Мы не поверили своим ушам. Ничто не предвещало такого скорого исхода, война грозила длиться еще, по крайней мере, полгода или год. Наши позиции во Франции ничуть не изменились. Каждый день то завоевывали, то снова отдавали несколько квадратных метров территории.

Я вышла на улицу совершенно ошеломленная. И здесь меня поджидало самое невероятное зрелище. До сих пор вспоминаю его даже с каким-то страхом. Повсюду на улицах танцевали женщины. Англичанки не слишком склонны к уличным танцам, танцевать на улице гораздо свойственнее Парижу и француженкам. Но вот они танцуют, скользят по мостовой, даже прыгают — какая-то оргия радости; в этом диком возбуждении заключалось почти грубое наслаждение. Страшноватое впечатление. Если бы возле этих женщин появились немцы, женщины наверняка разорвали бы их на куски. Некоторые, помнится, шатались и вопили. Я пришла домой и застала там Арчи, который уже вернулся из министерства.

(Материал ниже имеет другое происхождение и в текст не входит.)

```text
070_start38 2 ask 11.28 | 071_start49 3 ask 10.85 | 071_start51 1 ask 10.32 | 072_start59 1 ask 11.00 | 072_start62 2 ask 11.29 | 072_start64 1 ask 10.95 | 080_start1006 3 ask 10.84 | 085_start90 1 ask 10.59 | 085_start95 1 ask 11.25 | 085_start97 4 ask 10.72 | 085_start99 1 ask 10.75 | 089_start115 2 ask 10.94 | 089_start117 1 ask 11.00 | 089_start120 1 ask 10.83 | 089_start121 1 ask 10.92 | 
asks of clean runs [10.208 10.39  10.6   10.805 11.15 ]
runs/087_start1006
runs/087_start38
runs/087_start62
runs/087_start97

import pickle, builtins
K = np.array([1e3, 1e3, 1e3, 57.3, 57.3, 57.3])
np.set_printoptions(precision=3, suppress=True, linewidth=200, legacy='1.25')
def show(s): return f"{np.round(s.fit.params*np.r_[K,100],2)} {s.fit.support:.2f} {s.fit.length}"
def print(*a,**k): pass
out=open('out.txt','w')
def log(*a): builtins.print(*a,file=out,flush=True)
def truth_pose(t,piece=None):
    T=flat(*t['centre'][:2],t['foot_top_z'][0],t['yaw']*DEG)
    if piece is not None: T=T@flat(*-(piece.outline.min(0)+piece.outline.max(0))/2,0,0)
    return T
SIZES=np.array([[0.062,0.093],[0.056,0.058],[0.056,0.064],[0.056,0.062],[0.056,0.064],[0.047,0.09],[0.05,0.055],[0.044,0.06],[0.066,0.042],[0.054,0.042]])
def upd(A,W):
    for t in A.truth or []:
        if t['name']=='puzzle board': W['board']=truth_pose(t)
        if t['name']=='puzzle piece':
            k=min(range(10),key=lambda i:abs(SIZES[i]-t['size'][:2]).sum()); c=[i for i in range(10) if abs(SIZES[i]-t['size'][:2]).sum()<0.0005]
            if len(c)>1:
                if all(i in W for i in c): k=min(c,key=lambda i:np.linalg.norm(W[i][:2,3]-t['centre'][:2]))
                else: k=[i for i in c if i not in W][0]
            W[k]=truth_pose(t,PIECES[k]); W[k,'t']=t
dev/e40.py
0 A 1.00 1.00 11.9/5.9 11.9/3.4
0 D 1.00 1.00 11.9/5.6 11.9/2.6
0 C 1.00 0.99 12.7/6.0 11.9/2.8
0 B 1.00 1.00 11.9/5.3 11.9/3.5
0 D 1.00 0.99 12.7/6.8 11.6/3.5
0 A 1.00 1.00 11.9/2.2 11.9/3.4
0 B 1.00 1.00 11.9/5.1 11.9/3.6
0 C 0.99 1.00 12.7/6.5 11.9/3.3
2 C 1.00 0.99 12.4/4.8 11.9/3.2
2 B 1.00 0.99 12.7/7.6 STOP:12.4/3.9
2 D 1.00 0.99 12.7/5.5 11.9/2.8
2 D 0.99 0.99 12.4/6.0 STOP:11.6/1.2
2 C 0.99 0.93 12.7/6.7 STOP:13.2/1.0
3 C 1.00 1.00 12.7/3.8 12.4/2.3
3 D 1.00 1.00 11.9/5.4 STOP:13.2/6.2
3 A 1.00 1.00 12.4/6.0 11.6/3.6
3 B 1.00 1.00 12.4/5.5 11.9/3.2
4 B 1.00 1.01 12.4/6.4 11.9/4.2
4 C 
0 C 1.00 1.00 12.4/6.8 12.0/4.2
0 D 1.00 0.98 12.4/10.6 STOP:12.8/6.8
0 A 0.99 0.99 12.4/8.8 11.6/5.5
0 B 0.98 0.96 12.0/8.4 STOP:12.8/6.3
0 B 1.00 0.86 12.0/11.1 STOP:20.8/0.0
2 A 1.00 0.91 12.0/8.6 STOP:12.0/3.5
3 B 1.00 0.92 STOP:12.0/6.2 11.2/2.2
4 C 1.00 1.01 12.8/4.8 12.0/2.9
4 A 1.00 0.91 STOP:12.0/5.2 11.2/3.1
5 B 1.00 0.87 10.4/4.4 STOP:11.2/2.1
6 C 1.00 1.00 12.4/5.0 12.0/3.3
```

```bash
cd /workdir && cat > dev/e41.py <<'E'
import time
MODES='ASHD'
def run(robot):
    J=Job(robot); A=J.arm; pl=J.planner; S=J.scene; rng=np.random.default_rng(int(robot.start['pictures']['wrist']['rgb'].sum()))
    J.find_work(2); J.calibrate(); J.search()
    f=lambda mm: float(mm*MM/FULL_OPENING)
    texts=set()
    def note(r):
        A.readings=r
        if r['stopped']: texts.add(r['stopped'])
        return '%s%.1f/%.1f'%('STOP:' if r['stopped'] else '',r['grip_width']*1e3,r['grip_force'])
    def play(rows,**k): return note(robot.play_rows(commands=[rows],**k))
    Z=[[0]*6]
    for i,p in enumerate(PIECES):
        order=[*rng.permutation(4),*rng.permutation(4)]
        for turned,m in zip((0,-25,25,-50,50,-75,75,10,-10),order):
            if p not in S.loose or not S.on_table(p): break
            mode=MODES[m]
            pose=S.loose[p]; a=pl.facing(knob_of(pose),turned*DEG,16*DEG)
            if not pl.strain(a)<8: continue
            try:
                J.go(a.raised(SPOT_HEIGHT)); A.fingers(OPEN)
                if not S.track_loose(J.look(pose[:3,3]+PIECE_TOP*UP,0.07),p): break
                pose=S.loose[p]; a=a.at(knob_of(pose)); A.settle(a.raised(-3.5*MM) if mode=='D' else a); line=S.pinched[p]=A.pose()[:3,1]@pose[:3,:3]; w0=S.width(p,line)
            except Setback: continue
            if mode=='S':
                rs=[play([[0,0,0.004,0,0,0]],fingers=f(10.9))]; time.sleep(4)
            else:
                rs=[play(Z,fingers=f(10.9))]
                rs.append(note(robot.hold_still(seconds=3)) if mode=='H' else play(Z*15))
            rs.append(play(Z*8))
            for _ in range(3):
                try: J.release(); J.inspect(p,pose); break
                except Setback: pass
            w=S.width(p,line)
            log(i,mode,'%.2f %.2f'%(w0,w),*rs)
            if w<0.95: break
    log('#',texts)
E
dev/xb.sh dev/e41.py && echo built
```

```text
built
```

— Вот такие дела, — сказал он в своей обычной спокойной и сухой манере.

— Ты мог предположить, что все кончится так быстро? — спросила я.

— Слухи ходили, но нам запретили говорить об этом. А теперь, — сказал он, — надо решать, что делать дальше.

— Что значит «дальше»?

— Я думаю, самое правильное будет теперь уйти из воздушного флота.

— Ты действительно собираешься покинуть авиацию? — изумилась я.

— Там у меня нет будущего. Ты должна понять это. Там не может быть никакого будущего. Я годами буду сидеть на той же должности.

— Что же ты собираешься делать?

— Работать в Сити. Всегда хотел этого. И у меня есть пара предложений.

Я всегда испытывала восхищение практической сметкой Арчи. Он воспринимал все без малейшего удивления, спокойно взвешивал все своим, надо сказать, быстрым умом, переворачивал страницу и начинал новую.

Какое-то время жизнь текла по-прежнему. Арчи каждый день ходил в свое министерство. Восхитительный Бартлет демобилизовался. Полагаю, герцоги и графы проявили рвение, чтобы вернуть себе своих слуг. Вместо Бартлета появился некто по имени Верралл. Наверное, он старался изо всех сил, но ничего не умел, был совершенно необучен, и мне никогда не приходилось видеть настолько жирной, замызганной и грязной посуды, а также серебра — ножей и вилок. Я была по-настоящему рада, когда он наконец выправил свои демобилизационные документы.